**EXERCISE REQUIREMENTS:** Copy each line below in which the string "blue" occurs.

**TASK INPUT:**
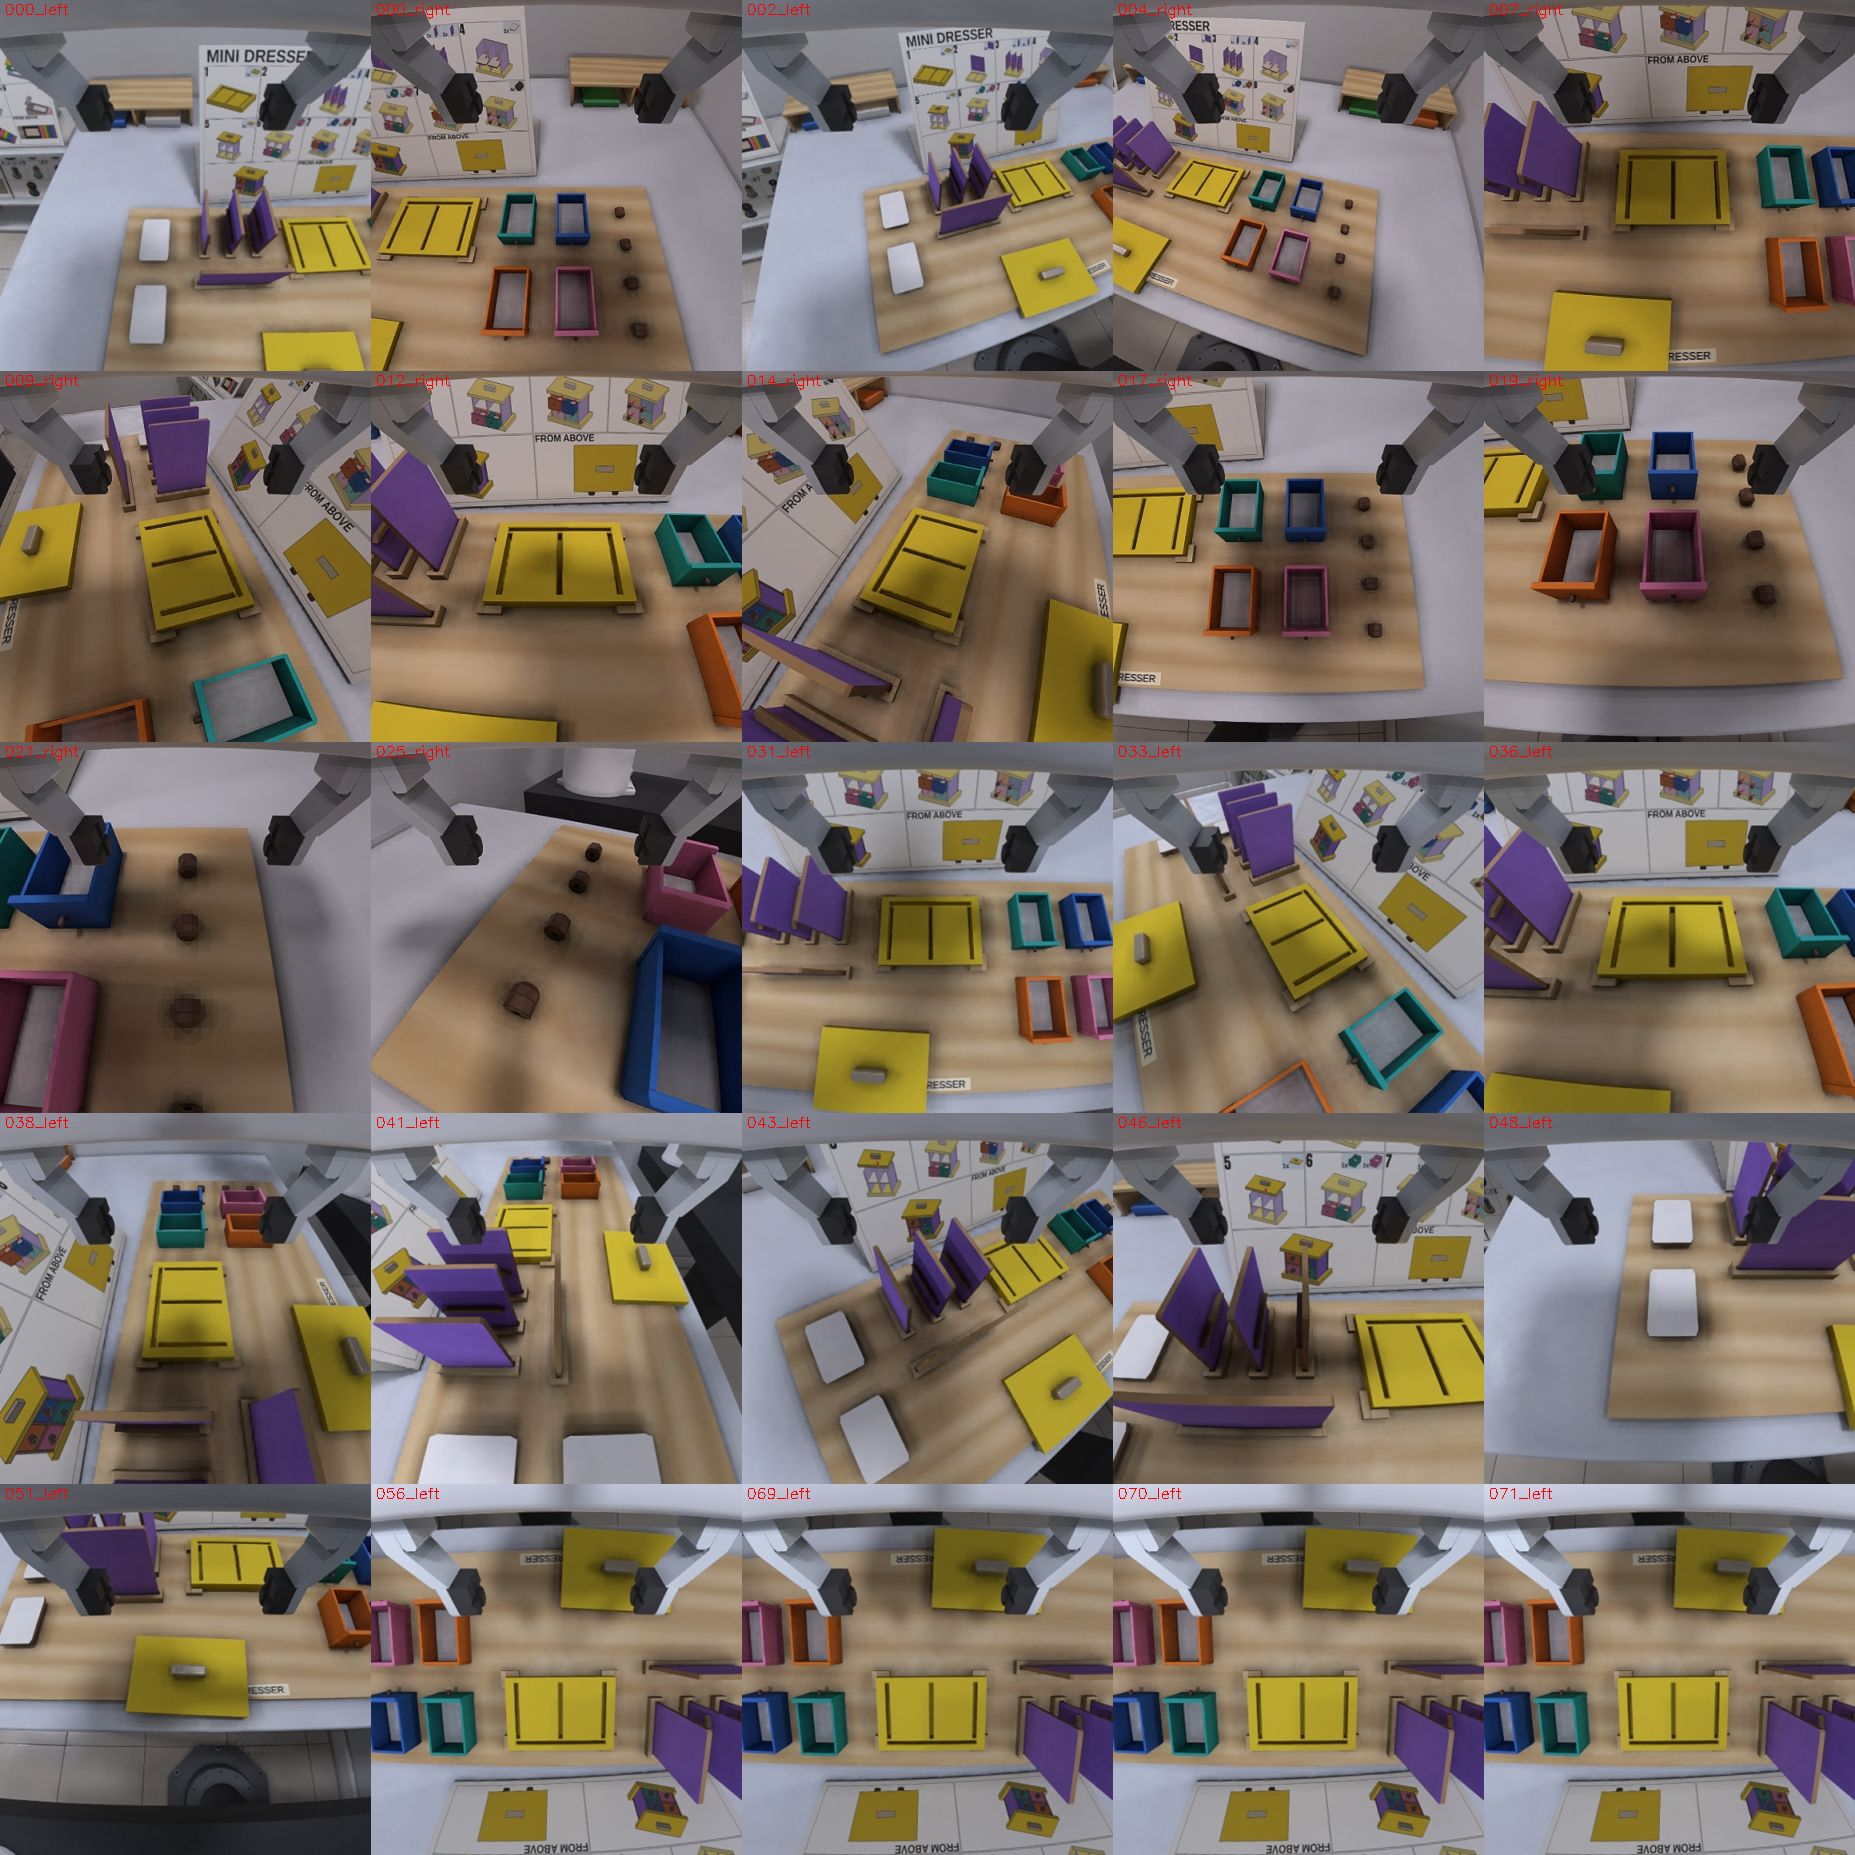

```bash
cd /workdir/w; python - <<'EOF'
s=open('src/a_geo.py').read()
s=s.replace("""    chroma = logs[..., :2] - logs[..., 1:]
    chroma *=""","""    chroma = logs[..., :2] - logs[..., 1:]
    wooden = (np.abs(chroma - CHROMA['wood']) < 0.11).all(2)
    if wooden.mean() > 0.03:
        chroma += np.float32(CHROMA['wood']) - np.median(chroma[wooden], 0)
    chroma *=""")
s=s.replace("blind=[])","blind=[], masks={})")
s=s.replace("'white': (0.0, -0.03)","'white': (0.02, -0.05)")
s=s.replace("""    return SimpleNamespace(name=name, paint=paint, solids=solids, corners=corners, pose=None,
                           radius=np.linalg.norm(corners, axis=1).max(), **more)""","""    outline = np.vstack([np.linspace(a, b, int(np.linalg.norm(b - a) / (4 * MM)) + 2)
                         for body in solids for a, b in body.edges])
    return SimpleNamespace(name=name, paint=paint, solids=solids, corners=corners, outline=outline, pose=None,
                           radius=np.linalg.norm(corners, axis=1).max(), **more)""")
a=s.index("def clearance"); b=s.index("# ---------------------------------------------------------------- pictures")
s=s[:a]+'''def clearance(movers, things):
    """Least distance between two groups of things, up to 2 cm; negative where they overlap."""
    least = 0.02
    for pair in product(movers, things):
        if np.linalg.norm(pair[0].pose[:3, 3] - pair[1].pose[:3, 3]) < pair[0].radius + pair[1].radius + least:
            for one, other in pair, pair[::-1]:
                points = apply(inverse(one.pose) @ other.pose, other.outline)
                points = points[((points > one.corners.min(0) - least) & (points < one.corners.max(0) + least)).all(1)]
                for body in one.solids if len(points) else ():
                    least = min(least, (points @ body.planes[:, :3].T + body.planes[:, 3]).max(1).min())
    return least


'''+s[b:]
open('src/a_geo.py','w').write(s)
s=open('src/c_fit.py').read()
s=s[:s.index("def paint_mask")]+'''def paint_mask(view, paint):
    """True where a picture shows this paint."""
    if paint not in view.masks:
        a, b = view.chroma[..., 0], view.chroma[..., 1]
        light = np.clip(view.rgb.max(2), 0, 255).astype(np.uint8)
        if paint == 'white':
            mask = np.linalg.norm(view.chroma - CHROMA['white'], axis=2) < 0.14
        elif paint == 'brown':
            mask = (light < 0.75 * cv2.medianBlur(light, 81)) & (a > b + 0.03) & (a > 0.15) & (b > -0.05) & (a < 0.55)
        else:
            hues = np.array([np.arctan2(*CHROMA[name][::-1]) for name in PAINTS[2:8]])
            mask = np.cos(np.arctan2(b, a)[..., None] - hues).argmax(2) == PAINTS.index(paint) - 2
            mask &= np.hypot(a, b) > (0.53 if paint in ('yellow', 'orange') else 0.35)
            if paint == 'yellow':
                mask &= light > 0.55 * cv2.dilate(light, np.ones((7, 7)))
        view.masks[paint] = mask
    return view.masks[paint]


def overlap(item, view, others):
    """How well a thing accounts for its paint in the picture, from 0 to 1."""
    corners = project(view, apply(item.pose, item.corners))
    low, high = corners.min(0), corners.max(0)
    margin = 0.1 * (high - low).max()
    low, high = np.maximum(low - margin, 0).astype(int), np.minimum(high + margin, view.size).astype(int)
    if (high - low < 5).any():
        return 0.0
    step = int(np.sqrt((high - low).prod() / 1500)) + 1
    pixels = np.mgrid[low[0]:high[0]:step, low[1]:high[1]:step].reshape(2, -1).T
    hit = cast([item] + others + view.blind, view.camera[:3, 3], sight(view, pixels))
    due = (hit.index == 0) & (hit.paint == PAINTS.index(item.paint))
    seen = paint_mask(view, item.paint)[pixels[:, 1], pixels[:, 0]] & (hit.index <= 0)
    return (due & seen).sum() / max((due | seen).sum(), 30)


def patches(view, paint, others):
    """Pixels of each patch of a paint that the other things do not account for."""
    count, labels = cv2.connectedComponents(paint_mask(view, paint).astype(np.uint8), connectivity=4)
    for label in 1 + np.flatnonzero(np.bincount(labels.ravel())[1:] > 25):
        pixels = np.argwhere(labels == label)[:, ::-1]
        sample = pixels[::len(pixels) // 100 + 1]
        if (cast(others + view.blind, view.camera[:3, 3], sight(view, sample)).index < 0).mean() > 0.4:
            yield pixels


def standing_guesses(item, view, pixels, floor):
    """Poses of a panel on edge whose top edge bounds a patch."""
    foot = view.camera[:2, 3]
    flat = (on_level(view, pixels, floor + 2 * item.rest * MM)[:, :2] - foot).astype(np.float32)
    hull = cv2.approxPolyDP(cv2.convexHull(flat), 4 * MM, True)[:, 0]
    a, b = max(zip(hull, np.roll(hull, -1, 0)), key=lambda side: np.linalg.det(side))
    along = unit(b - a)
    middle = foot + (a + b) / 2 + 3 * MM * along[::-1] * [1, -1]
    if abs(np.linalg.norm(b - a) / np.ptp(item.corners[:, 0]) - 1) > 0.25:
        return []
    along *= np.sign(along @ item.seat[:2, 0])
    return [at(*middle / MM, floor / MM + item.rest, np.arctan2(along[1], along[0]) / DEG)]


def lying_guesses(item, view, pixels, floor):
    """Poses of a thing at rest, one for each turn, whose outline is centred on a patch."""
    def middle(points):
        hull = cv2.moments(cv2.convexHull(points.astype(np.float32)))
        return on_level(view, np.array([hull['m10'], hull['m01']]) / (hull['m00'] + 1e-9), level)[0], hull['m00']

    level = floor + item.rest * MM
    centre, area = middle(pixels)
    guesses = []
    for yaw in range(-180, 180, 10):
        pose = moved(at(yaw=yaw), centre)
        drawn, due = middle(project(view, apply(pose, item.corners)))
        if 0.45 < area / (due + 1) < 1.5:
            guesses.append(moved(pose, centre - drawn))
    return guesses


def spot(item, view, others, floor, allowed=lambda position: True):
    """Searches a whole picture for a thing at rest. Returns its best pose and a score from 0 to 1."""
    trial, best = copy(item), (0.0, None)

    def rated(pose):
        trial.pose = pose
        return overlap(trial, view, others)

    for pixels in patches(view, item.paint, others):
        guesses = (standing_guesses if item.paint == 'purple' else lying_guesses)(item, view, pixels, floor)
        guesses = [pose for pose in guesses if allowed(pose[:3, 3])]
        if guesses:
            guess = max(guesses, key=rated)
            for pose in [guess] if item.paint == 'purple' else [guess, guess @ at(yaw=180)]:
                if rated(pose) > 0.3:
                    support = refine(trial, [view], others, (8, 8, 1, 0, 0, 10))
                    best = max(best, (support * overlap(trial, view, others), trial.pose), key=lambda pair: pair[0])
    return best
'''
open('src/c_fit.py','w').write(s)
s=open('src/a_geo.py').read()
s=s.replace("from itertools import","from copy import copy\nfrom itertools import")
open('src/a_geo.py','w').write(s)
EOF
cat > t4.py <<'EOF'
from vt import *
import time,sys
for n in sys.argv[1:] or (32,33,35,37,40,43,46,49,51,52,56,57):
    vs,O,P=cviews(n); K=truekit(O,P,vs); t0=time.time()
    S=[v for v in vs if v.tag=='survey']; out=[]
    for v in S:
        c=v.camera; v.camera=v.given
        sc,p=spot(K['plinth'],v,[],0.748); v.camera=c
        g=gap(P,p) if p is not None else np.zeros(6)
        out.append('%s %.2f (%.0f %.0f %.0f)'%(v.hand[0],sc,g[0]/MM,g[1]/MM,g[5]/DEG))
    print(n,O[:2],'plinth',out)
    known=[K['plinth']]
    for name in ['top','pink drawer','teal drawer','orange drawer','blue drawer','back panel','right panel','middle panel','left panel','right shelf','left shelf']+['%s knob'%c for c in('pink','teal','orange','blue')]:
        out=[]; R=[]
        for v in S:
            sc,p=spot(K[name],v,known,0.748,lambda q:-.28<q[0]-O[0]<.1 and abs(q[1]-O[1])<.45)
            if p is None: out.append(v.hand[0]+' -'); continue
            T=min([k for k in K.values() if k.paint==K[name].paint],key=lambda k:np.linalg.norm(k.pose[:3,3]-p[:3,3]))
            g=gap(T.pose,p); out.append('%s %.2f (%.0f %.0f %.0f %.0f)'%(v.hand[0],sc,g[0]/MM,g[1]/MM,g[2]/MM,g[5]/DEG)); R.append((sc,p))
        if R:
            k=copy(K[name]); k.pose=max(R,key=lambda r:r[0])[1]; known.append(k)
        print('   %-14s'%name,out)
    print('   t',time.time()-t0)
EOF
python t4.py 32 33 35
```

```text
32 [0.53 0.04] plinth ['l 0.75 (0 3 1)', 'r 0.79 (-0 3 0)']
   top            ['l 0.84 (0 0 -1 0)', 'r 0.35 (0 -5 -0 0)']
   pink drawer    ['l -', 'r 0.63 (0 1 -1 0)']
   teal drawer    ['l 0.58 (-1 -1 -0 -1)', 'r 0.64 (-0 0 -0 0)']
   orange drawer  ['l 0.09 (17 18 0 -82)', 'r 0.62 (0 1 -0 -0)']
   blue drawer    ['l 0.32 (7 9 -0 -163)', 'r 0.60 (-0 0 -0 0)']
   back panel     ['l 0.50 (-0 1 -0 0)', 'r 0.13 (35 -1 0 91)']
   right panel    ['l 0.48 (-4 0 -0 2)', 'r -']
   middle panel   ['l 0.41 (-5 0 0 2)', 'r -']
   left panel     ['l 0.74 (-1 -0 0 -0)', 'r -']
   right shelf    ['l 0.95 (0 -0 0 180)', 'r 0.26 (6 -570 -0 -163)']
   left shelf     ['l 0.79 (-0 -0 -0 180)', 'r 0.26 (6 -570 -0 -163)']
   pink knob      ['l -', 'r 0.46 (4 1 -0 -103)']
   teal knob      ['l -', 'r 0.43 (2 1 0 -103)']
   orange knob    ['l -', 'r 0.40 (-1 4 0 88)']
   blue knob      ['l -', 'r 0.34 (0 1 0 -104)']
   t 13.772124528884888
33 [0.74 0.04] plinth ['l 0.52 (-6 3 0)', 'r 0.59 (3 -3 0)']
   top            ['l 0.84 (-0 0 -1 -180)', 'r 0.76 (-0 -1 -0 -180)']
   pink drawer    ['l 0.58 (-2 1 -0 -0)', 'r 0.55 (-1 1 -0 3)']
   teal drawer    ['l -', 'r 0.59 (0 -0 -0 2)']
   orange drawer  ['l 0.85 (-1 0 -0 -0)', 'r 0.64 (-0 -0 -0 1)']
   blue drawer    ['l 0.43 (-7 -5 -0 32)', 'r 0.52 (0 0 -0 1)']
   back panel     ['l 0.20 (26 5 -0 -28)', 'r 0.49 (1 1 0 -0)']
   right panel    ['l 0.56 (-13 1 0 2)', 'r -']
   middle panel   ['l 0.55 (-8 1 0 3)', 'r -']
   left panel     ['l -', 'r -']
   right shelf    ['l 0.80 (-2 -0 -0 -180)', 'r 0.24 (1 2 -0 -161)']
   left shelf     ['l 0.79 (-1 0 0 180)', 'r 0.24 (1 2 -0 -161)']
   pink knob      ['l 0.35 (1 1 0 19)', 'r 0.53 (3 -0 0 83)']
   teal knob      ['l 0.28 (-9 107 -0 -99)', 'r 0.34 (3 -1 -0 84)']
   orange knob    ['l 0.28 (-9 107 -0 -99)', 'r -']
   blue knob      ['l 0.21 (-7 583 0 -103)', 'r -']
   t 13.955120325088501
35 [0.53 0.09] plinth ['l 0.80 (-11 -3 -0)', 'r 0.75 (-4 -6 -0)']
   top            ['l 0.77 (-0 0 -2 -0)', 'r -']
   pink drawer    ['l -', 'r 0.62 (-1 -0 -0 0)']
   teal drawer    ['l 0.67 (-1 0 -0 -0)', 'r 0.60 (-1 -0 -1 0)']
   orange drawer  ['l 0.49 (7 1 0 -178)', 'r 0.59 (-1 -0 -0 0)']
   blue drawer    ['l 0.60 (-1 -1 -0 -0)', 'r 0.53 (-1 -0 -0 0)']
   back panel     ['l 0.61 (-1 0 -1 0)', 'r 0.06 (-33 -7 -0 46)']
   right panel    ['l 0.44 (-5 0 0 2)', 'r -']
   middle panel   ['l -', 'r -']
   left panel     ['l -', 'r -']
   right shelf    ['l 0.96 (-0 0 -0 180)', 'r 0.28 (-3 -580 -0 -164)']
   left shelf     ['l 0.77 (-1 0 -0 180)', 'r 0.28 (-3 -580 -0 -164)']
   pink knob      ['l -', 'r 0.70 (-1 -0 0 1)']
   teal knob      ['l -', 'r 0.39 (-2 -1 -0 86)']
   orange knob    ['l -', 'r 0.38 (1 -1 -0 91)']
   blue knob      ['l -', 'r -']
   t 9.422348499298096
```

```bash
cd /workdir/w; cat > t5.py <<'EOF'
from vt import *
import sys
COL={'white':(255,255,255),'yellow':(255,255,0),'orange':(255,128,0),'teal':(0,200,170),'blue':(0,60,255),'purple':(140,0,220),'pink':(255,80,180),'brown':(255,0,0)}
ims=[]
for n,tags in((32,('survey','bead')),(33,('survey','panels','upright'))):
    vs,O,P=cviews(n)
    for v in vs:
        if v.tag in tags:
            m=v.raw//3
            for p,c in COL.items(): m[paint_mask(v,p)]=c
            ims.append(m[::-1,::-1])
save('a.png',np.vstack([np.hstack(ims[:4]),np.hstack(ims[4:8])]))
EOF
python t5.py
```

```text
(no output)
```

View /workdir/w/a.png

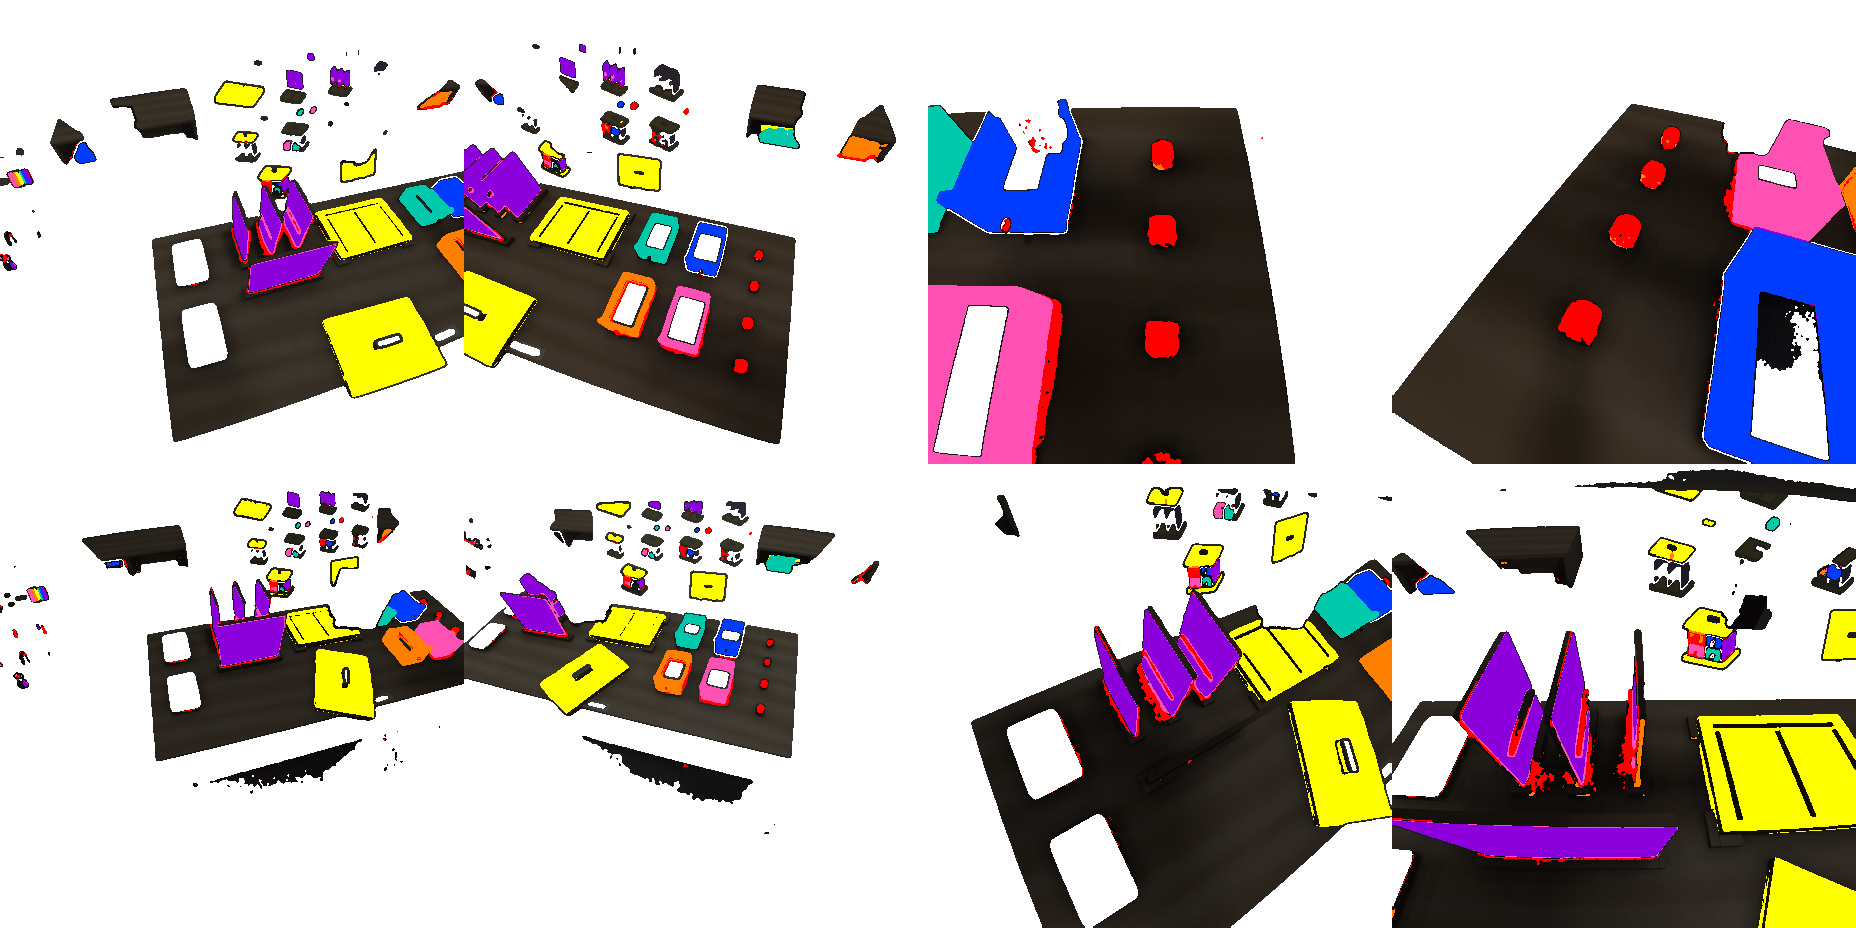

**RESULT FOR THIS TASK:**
    for name in ['top','pink drawer','teal drawer','orange drawer','blue drawer','back panel','right panel','middle panel','left panel','right shelf','left shelf']+['%s knob'%c for c in('pink','teal','orange','blue')]:
   blue drawer    ['l 0.32 (7 9 -0 -163)', 'r 0.60 (-0 0 -0 0)']
   blue knob      ['l -', 'r 0.34 (0 1 0 -104)']
   blue drawer    ['l 0.43 (-7 -5 -0 32)', 'r 0.52 (0 0 -0 1)']
   blue knob      ['l 0.21 (-7 583 0 -103)', 'r -']
   blue drawer    ['l 0.60 (-1 -1 -0 -0)', 'r 0.53 (-1 -0 -0 0)']
   blue knob      ['l -', 'r -']
COL={'white':(255,255,255),'yellow':(255,255,0),'orange':(255,128,0),'teal':(0,200,170),'blue':(0,60,255),'purple':(140,0,220),'pink':(255,80,180),'brown':(255,0,0)}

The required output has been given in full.